On the surface it may look good. You can imagine being young and even in college. You can afford to dress well, travel and drive a decent car. You have discretionary income to do what you want. You can eat out, go out and entertain yourself well. You may have even been put up in an apartment for the convenience of your sponsor. However in life I have learnt that nothing is for free. Everything comes at a cost. Even though it may seem good you are in fact getting a very raw deal. Something is slowly and unnoticeably been stolen away from you. You may be watching another person in the same college. They survive on the allowances they get and maybe even sell sandwiches to get some extra money. They can’t go out to the places you do and don’t get to go to Dubai on holiday. They save for a full year to afford the bus ticket to the Coast.
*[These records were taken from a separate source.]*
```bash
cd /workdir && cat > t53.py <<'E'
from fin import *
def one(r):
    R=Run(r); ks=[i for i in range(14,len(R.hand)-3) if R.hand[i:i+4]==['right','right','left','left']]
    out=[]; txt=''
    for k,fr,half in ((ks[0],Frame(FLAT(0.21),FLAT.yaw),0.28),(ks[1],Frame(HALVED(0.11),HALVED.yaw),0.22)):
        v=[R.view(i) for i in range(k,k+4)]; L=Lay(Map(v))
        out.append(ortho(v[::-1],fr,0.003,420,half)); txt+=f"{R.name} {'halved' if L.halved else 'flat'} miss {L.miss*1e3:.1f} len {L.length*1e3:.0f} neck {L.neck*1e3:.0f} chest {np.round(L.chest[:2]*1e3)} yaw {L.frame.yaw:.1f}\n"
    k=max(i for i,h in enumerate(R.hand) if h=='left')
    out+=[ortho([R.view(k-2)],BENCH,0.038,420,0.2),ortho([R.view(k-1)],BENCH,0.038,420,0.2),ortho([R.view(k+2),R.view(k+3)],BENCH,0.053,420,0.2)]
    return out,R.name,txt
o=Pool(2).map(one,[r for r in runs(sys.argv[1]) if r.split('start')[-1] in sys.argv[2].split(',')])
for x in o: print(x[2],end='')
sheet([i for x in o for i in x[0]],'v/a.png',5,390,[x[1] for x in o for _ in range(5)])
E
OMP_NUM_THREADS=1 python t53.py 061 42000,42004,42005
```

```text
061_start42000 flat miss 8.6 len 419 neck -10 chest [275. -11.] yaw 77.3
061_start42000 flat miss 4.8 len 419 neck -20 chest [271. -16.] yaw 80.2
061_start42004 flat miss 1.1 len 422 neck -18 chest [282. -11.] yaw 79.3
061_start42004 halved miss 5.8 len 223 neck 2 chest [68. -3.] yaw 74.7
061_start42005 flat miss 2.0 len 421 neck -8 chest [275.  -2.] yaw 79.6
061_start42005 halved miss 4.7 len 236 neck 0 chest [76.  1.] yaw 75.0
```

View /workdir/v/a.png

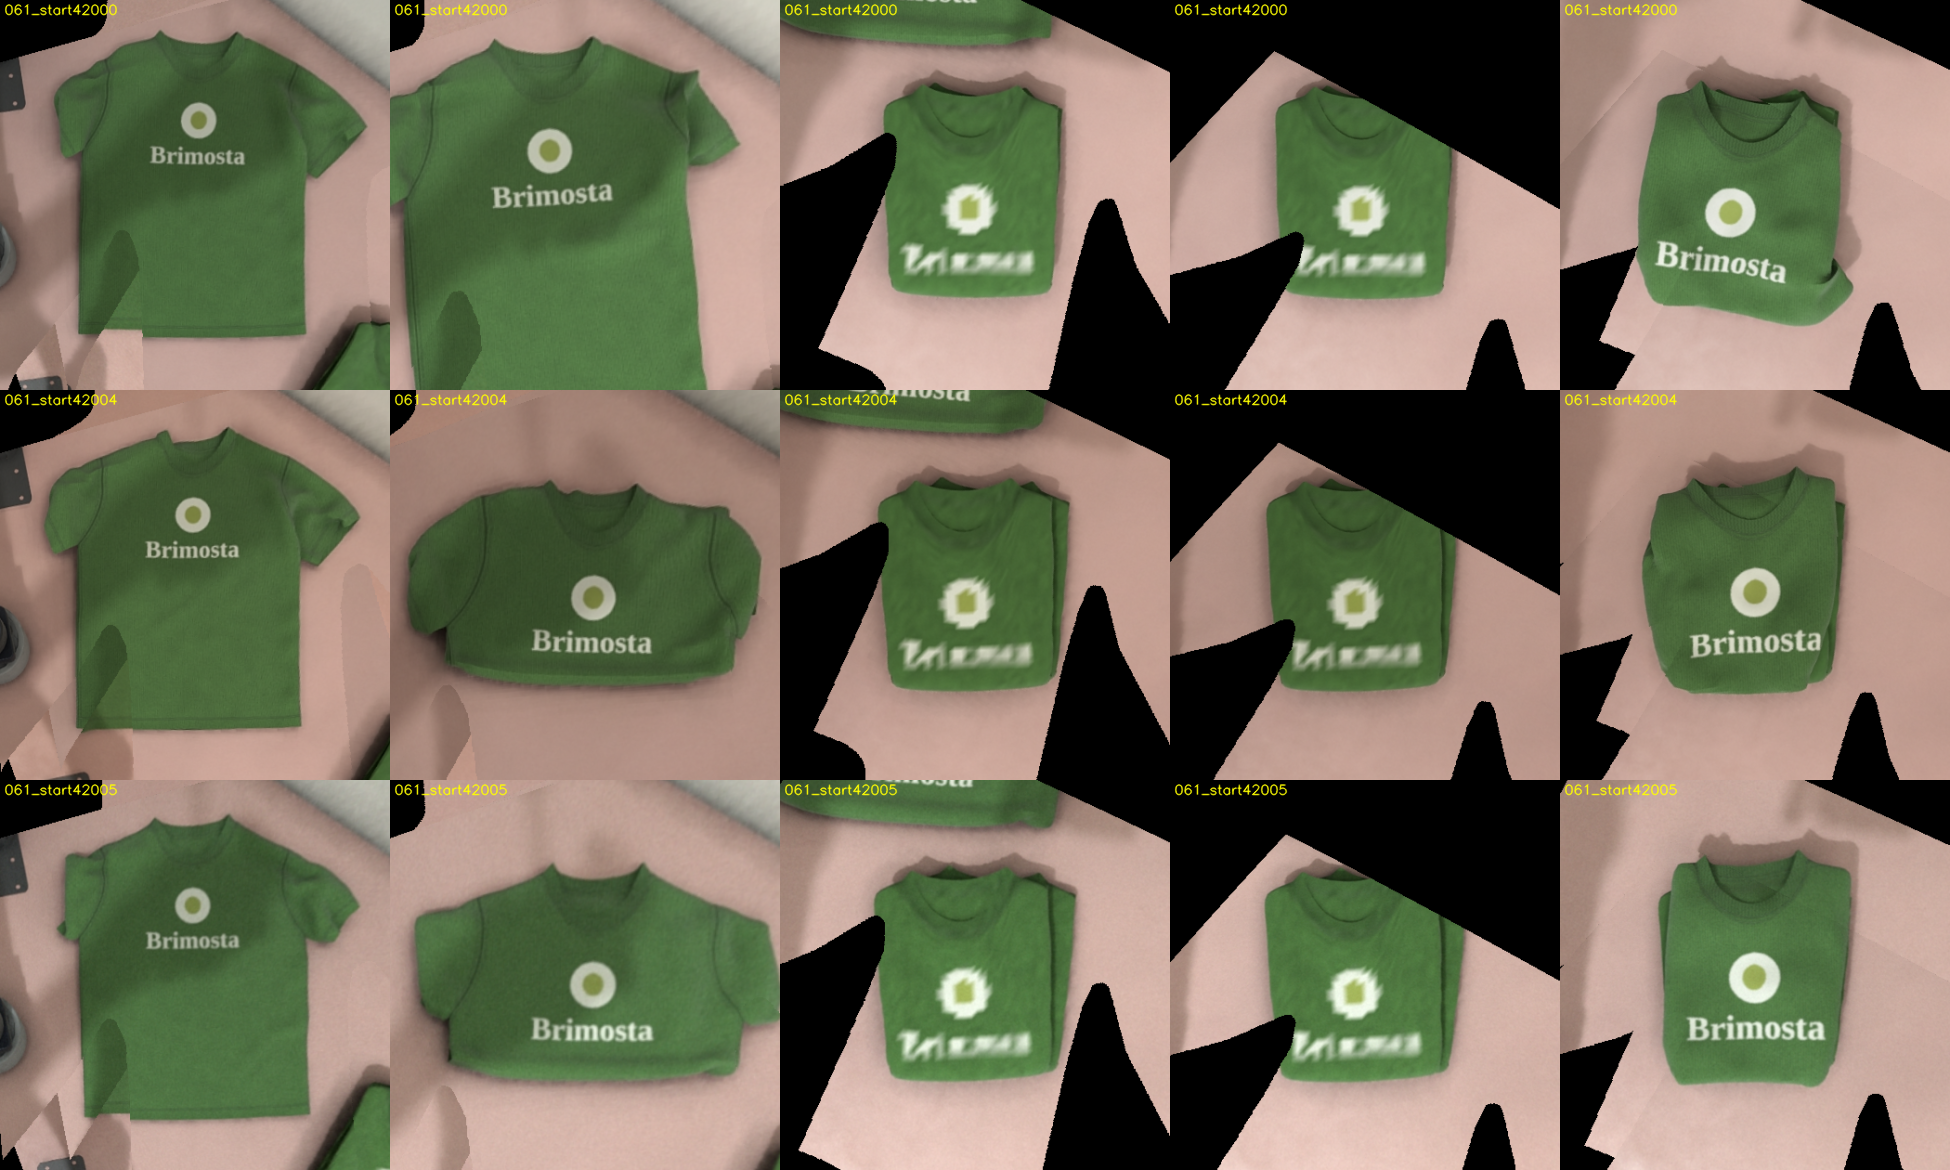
You feel sorry for them because you think your sponsor is the escape from all that. However they are rapidly gaining the same thing you are losing. Confidence in your own God given ability to make life work for you and ability to cherish and celebrate the journey. No amount of money can buy this. No brand of clothes or car can create this for you. No holiday can override the insecurity that comes with knowing that your next holiday depends on somebody else to grant it. Meanwhile the kid who sold sandwiches learns to make their first ten, then twenty then thirty thousand shillings by themselves. They learn to sell and communicate. That confidence gives them an edge when they go and look for a job. There is fulfillment in taking that bus to the Coast because it is just the first step of the many things that they can do. If you buy into being sponsored you are buying into dependency. I have seen people who got into this way of life in their twenties and have never been able to shake it off even in their forties. Things will look good on the surface but you will suffer the discontentment that comes from not watering the seed that you came into this world with. There is nobody who does not want to discover and fulfill his or her potential.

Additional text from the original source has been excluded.